Did you catch it? He misstates the nature of creationism to claim that abiogenesis is not part of creationism. This is manifestly untrue, at least for biblical creationists, the usual suspects in these debates. A quick reading of Genesis 2:7 shows that abiogenesis is part and parcel of the creation story. The dispute between creationists and those evolutionists who deny God is whether it is guided or unguided abiogenesis, in essence, the cause of abiogenesis instead of the fact of it.

Science is about evidence, not word games. Until we find an awful lot more evidence about the origin of life and how evolution works, its extremely premature to make any scientific conclusions about whether abiogenesis is guided or unguided.

Scripture, on the other hand, is revelatory, not scientific. Revelation is evidence but not scientific evidence. It is akin to eyewitness testimony or confession by someone in the witness box. It's God saying "I did this" and his words being taken down by a stenographer of some sort.

Evidence obtained scientifically can impeach revelation or confirm it and there is a cottage industry of scientists trying to debunk christianity this way and theologians on the other side working to leave enough play so that their theology is not debunked. So far, the theologians are winning but it's a hard game for them as they play exclusively on defense.

The origin of the universe in a Big Bang sounds an awful lot like religious creation stories to a great many people and some scientists have resisted the Big Bang because it sounded too much like Genesis, most famously the astronomer Fred Hoyle. When they do so, they become pseudo-scientific practitioners, trading on their real scientific reputations to advance their philosophical preferences without actual scientific evidence.

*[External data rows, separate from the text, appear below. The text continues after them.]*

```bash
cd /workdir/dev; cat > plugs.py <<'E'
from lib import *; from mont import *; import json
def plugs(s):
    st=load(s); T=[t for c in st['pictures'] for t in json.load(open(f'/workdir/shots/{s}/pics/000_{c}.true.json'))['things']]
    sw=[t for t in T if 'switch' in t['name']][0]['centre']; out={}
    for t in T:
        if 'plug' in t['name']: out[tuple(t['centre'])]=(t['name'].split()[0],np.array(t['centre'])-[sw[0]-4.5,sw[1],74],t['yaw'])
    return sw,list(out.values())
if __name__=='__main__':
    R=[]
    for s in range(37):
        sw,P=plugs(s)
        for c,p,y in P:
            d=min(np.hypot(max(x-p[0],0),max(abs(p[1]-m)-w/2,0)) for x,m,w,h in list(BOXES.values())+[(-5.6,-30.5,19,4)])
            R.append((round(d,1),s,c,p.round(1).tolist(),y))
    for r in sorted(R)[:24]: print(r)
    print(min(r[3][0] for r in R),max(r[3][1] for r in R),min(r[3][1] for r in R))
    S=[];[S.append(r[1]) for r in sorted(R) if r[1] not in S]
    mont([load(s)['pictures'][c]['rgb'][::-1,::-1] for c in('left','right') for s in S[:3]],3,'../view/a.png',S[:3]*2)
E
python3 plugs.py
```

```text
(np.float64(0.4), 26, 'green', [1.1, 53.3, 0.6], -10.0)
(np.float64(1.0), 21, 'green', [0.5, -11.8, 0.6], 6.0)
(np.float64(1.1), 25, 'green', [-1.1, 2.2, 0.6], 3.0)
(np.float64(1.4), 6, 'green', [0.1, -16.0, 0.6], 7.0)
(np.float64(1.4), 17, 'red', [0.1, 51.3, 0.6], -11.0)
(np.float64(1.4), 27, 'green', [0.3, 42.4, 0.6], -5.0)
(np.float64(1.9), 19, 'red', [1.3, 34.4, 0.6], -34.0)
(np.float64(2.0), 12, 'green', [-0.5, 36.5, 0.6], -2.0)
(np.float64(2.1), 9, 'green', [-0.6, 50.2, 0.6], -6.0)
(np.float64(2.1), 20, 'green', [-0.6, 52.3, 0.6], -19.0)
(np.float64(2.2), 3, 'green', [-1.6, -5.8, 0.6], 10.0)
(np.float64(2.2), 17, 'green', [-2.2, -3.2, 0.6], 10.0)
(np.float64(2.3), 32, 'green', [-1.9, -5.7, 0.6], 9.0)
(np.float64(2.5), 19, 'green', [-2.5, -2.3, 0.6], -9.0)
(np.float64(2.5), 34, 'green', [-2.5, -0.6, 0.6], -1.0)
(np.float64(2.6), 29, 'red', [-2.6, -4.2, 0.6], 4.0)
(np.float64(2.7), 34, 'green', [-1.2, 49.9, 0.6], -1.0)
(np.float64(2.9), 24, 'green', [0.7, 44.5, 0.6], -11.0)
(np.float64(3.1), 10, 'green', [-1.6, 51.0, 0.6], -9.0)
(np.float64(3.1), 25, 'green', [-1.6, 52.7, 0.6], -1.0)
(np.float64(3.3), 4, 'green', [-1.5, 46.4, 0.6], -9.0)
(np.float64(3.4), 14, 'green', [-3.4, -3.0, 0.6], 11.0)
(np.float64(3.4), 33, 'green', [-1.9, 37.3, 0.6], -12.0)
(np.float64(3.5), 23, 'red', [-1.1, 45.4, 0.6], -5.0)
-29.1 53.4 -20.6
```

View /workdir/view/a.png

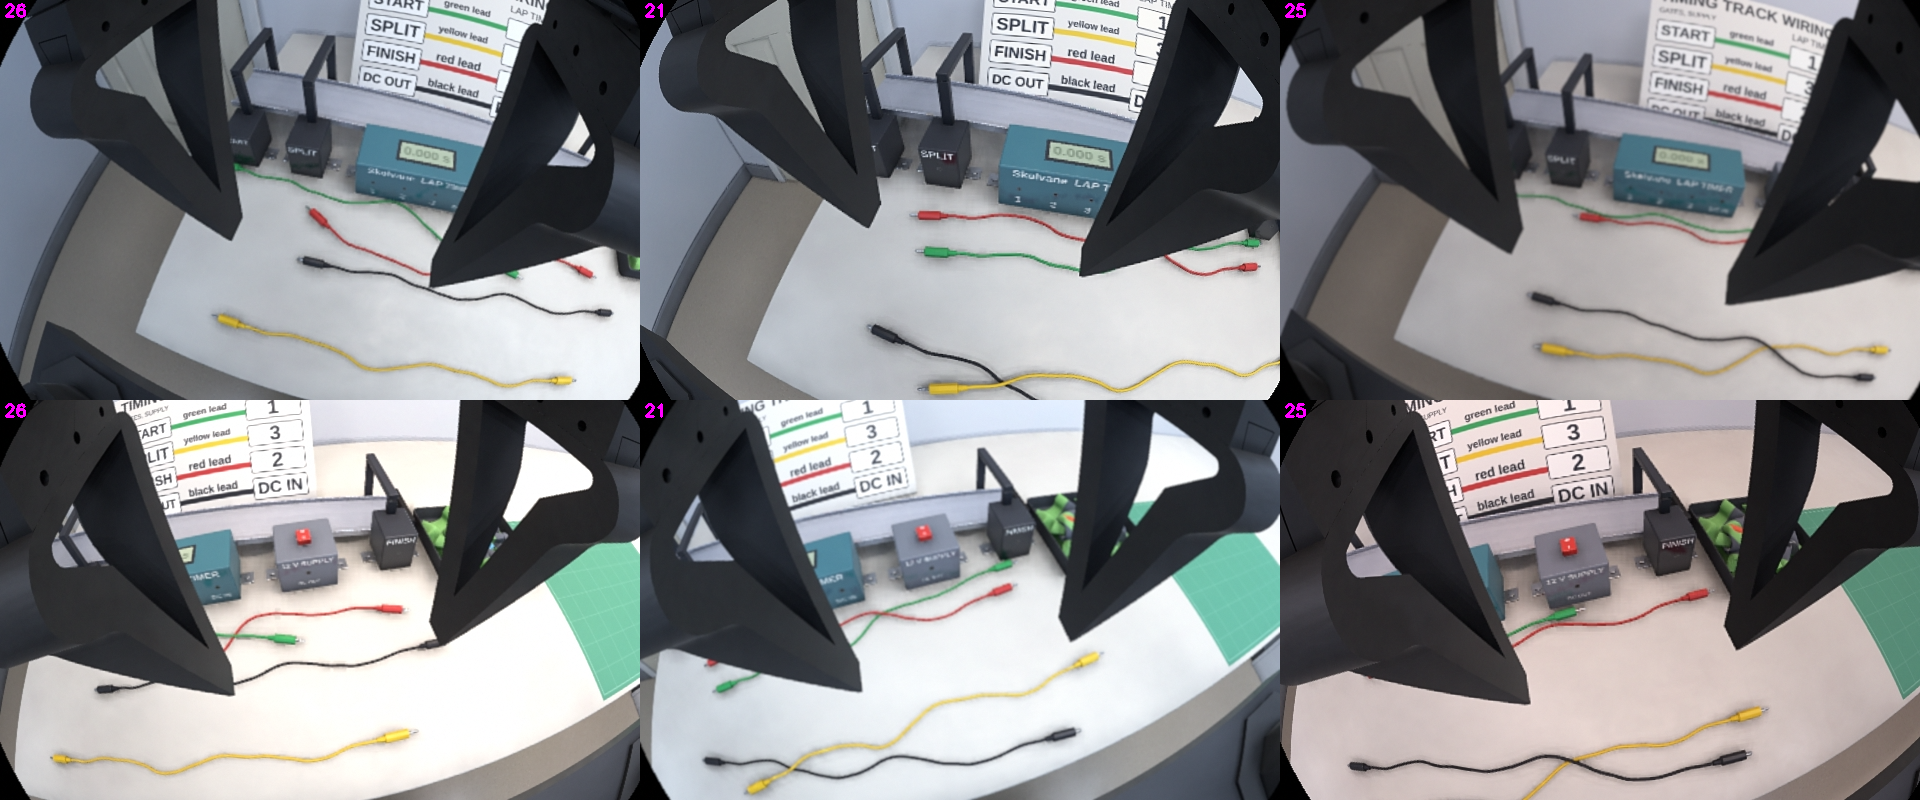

Unfortunately, Russ Nelson does his own version here of pseudo-science. His closing statement "Don't try to rewrite history with some entity capable of violating the physical laws of the universe" ignores the fact that long before there was any science worth speaking of there was revelatory evidence about the creation of the universe, the world. Like all testimony, it can be impeached by scientific evidence but it's a gross misread of history to try to portray science as coming first. It is scientific cosmology that is the new kid on the block that is rewriting history. Sometimes revisionists get closer to the truth than the early historians and sometimes not but let's keep things on the basis of facts, shall we?